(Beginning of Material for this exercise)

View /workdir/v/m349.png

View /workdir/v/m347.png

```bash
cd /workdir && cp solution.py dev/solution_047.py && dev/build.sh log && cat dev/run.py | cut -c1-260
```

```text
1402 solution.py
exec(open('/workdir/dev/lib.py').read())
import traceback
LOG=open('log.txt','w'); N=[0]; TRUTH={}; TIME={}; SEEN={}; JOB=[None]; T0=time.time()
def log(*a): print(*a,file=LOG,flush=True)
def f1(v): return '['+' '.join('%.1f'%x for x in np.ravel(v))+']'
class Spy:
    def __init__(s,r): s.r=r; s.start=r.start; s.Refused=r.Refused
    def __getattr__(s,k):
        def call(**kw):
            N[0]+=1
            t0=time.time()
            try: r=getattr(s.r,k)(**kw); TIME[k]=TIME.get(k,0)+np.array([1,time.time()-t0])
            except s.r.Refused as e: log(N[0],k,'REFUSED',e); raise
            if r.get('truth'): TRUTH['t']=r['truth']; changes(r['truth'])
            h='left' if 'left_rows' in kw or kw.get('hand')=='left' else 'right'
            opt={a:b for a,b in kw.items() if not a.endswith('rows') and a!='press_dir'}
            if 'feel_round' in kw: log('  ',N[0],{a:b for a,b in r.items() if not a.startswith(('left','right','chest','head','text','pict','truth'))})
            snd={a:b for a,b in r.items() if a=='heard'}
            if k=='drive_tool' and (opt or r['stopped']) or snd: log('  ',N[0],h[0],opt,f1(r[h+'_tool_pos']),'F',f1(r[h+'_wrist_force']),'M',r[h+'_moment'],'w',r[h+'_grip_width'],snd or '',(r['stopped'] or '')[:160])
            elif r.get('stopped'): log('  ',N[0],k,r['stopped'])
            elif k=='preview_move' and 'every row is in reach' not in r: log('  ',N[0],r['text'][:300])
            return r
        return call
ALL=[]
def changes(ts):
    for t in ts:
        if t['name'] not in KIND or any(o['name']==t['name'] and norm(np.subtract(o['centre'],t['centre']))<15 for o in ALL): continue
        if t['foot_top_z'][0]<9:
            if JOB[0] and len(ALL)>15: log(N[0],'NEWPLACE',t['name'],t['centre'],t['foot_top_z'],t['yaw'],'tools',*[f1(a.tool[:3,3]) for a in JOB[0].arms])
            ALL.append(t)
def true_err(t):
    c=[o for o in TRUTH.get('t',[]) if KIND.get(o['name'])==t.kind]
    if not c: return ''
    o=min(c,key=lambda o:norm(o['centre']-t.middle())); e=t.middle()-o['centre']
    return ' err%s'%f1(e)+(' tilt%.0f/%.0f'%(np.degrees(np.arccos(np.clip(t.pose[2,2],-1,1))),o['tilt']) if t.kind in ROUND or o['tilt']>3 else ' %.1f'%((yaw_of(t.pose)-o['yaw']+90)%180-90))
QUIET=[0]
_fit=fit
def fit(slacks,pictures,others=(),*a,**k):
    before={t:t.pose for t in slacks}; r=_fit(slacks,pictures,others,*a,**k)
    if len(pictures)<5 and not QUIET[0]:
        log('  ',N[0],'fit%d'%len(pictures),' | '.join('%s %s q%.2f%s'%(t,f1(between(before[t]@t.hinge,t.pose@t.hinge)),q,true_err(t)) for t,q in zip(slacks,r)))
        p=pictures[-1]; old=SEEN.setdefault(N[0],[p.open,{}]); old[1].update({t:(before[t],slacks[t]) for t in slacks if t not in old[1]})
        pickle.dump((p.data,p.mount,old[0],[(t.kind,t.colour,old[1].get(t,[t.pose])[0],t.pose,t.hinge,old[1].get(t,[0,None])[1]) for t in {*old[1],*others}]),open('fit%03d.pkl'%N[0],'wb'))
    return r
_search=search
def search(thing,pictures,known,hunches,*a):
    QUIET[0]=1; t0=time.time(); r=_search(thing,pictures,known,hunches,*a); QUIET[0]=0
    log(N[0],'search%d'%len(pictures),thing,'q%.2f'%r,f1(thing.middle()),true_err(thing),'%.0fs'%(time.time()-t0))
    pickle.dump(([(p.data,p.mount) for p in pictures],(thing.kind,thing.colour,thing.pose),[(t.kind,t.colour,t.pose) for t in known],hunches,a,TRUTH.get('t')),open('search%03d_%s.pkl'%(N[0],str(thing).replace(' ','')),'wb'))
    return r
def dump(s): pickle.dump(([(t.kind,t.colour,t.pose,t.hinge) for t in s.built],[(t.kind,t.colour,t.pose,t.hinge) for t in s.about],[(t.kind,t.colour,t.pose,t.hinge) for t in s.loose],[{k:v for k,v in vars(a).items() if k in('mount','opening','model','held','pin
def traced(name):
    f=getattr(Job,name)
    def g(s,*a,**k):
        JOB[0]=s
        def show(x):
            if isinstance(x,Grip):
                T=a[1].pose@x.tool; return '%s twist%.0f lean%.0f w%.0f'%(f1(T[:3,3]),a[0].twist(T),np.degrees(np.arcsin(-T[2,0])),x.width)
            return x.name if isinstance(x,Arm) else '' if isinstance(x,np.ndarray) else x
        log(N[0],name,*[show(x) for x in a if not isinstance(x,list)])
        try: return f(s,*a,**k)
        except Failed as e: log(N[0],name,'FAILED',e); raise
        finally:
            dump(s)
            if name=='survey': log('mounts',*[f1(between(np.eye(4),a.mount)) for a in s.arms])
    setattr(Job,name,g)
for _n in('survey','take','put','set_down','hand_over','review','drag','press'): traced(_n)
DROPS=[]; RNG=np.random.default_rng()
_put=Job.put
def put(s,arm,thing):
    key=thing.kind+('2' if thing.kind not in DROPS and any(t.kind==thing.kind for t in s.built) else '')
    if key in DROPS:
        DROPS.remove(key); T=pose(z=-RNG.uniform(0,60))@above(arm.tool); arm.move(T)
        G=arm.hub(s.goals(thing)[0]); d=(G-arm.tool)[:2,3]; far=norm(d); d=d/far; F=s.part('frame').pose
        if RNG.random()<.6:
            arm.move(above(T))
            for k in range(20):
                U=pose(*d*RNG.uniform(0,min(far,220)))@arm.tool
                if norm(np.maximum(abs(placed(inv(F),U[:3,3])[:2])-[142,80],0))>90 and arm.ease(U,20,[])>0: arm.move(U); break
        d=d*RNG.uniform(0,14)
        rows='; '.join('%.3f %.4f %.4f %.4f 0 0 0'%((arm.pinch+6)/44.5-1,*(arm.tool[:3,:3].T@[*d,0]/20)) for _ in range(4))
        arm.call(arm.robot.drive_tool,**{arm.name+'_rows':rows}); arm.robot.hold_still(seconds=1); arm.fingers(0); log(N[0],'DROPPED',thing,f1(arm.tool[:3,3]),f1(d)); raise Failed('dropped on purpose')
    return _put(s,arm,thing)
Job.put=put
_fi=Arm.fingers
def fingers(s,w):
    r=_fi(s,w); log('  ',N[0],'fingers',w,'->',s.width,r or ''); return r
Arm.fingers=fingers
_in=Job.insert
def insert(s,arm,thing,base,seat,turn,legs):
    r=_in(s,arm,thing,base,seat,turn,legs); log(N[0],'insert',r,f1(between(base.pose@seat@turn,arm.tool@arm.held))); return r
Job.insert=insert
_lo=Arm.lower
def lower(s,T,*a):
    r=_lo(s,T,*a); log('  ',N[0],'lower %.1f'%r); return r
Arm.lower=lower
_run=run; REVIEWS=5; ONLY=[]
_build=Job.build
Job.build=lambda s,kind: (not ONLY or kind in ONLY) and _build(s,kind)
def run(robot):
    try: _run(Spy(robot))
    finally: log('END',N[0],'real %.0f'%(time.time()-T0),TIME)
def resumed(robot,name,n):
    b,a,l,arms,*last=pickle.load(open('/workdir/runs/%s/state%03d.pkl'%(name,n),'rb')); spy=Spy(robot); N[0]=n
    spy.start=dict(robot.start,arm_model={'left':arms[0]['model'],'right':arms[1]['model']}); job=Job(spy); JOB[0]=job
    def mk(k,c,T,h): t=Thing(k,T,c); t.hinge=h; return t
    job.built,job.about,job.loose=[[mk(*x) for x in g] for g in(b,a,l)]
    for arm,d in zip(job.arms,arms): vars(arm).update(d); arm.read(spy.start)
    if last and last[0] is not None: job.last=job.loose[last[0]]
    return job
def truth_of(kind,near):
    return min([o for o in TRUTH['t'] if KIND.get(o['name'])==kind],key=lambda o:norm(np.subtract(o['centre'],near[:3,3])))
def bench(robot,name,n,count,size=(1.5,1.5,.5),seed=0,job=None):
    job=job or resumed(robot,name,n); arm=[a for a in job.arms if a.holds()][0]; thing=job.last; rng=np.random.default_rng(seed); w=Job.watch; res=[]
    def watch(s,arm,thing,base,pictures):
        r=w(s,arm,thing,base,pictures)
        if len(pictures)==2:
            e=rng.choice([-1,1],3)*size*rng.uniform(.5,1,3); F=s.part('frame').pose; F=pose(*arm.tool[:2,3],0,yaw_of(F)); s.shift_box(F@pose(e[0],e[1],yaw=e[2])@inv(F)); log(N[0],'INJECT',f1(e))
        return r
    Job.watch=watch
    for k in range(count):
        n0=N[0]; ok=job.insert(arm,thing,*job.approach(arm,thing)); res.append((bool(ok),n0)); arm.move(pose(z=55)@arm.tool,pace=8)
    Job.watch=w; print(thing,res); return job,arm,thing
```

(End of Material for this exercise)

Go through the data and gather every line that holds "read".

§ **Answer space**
exec(open('/workdir/dev/lib.py').read())
    for arm,d in zip(job.arms,arms): vars(arm).update(d); arm.read(spy.start)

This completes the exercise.